There is a scene, that also appears in the trailer, where Chaman’s mother admonishes the maid for her clothing choices because her own son is staring at her pervertedly. 

The need is to teach men to be better, not to ask women to ‘dress more conservatively’. (How many memos did the filmmakers miss, really?)

The film makes constant references to the fact that being a 30-yr-old virgin is a modern sin. It also alludes to how, seeking the services of a prostitute, can cause AIDS. 

It’s okay to take a little freedom when you’re creating a comedy. It’s okay to exaggerate or underplay a situation when you’re creating a dramatic situation. But Ujda Chaman fails to be hilarious or entertaining, almost as if it compiled all of its hilarious dialogues in the trailer and left none for the film. 

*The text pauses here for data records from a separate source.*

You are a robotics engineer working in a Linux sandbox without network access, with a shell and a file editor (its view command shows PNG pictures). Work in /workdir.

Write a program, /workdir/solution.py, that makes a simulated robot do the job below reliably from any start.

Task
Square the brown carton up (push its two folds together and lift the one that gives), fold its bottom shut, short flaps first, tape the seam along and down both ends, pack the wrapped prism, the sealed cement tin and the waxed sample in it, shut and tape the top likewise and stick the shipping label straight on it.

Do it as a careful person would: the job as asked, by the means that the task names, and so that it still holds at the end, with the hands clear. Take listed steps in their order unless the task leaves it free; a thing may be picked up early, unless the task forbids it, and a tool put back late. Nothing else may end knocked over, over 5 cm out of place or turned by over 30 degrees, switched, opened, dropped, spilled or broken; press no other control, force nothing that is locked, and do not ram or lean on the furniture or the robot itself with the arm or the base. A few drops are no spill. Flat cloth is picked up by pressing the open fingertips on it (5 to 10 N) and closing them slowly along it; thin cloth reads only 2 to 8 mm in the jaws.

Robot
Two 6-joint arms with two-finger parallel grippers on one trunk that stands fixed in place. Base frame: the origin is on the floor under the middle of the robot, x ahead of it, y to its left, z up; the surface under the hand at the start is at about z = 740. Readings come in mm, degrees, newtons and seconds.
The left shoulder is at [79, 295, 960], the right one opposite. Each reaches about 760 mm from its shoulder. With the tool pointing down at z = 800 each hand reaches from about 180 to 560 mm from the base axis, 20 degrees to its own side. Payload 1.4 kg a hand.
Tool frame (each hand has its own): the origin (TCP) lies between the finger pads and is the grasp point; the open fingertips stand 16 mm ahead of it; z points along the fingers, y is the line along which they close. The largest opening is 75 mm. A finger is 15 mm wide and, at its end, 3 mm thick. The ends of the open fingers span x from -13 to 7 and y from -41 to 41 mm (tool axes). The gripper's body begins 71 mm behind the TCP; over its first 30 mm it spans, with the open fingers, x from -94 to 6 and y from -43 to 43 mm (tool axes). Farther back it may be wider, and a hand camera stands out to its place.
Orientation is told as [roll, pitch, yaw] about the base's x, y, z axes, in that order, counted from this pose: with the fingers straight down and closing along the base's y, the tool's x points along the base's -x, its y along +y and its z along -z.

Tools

The end result – the freedom it takes with humor makes you cringe and the dramatic exaggerations appear stereotypical or falsified (even when you know they are rooted in reality). 

The only saving grace of the film is actor Grusha Kapoor’s realistic portrayal of a typical Indian mom – but the dialogues she’s been provided are a topic for another discussion. 

With everything going wrong in a poorly written film, it’s honestly difficult to focus on the subject, let alone empathize with the protagonist or understand his predicament. The movie’s makers undertook many efforts to be branded as the first Hindi-language film to deal with male pattern baldness. They earned the brand, but they did a great disservice to the subject.